A newly formed book club for young minority boys at Washington, D.C.’s Truesdell Education Campus is changing the dynamic at the struggling school, where a mere 18% of students met expectations on the English portion of standardized tests in 2016.

A newly formed book club for young minority boys at Washington, D.C.’s Truesdell Education Campus is changing the dynamic at the struggling school, where a mere 18% of students met expectations on the English portion of standardized tests in 2016.
The change stems from a student who complained in December that his results on city English tests don’t accurately reflect his reading abilities, which prompted principal Mary Ann Stinson to suggest the boy read Walter Dean Meyers’ Bad Boy: A Memoir, The Washington Post reports.
Vice-principal Michael Redmond assigned the same book—about Meyers’ childhood growing up in Harlem—to two other students, as well, and he was soon flooded with student requests for more copies.
Redmond, a doctoral student working on educational advancement of minority boys, used the enthusiasm about the book to form an all-male book club with 10 students, who now meet for a half-hour before school twice a week to discuss themes like race, identity, and adolescence, the Post reports.
“There is a line in ‘Bad Boy’ where he says, ‘I prefer not to be seen as black,’ and he didn’t want his accomplishments to be viewed as ‘Negro accomplishments,’” Redmond told students at a recent meeting. “He wrote that line not because he was ashamed of being black, but why?”
“Because you can be smart, not because you’re black, but because you’re smart, period,” 10-year-old Kemari Starks said.
Students have already moved on to a second book, another Meyers novel titled Monster, about a teenager facing a murder charge. Truesdell resides in a neighborhood of mostly black and Hispanic students, and engaging students in stories that reflect their reality has been a key to shattering stereotypes about minority students, Redmond said.
“What a beautiful thing, for teachers to be able to see boys who look like this be so into reading,” Redmond said. “We did not imagine that kids would be this serious about reading and about doing something that we didn’t ask them to do.”
The club has also inspired a girl’s book club, as well, and both groups plan to visit Meyers’ Harlem neighborhood on an upcoming field trip.
“The books that we read here, we can relate to,” Devon Wesley, 11, told the Post.
“In our classes, there are way less interesting books, and these books are way more interesting,” said Kemari, who read the 200-page Bad Boy in two days. “These books are about people.”
Literature plays a unique and important role in presenting plots, heroes, and villains to whom students can relate. The Institute for Advanced Studies in Culture led the School Cultures and Student Formation Research Project to examine the role that schools play in forming character.

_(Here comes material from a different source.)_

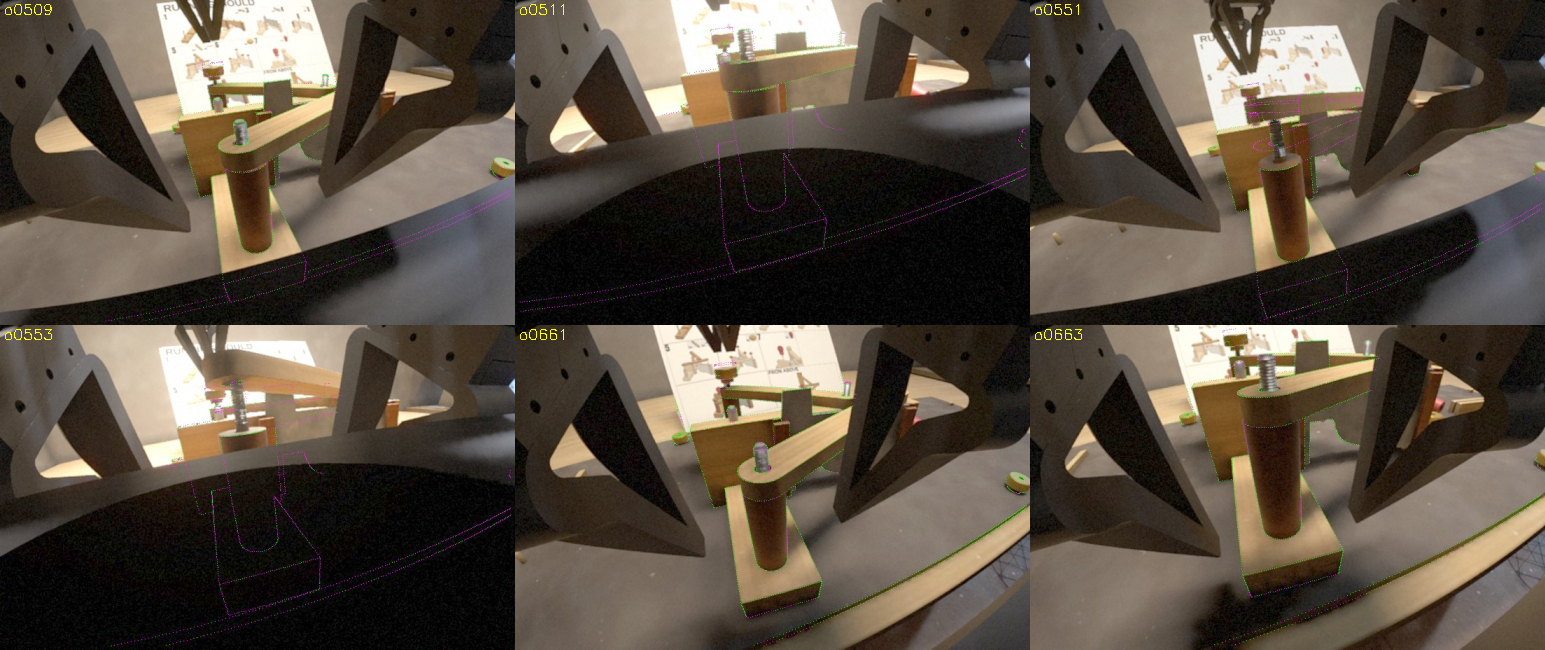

Editors James Davison Hunter and Ryan S. Olson write in the The Content of Their Character, which summarizes the research findings: “Citizenship may be taught in a civics or social science class; character may be incorporated into a religion or ethics class, and moral questions may be included across the curriculum, as we found in English literature classes.”
The Truesdell book club provides a magic recipe: substantive stories that are so good that these boys are reading in all their spare time, and eagerly showing up early for school.
Walter Dean Myers’ personal life story is compelling, and Bad Boy is a creative way of inspiring young readers, who are in turn drawing in their classmates. For educators who want to use literature to build a coherent focus on character in any classroom, the Jubilee Center for Character & Virtues offers Knightly Virtues lesson plans.
And while the impact of the reading club on Truesdell’s English test results remains unclear, things seem to be trending in the right direction with 33% of students meeting or exceeding national expectations in 2017.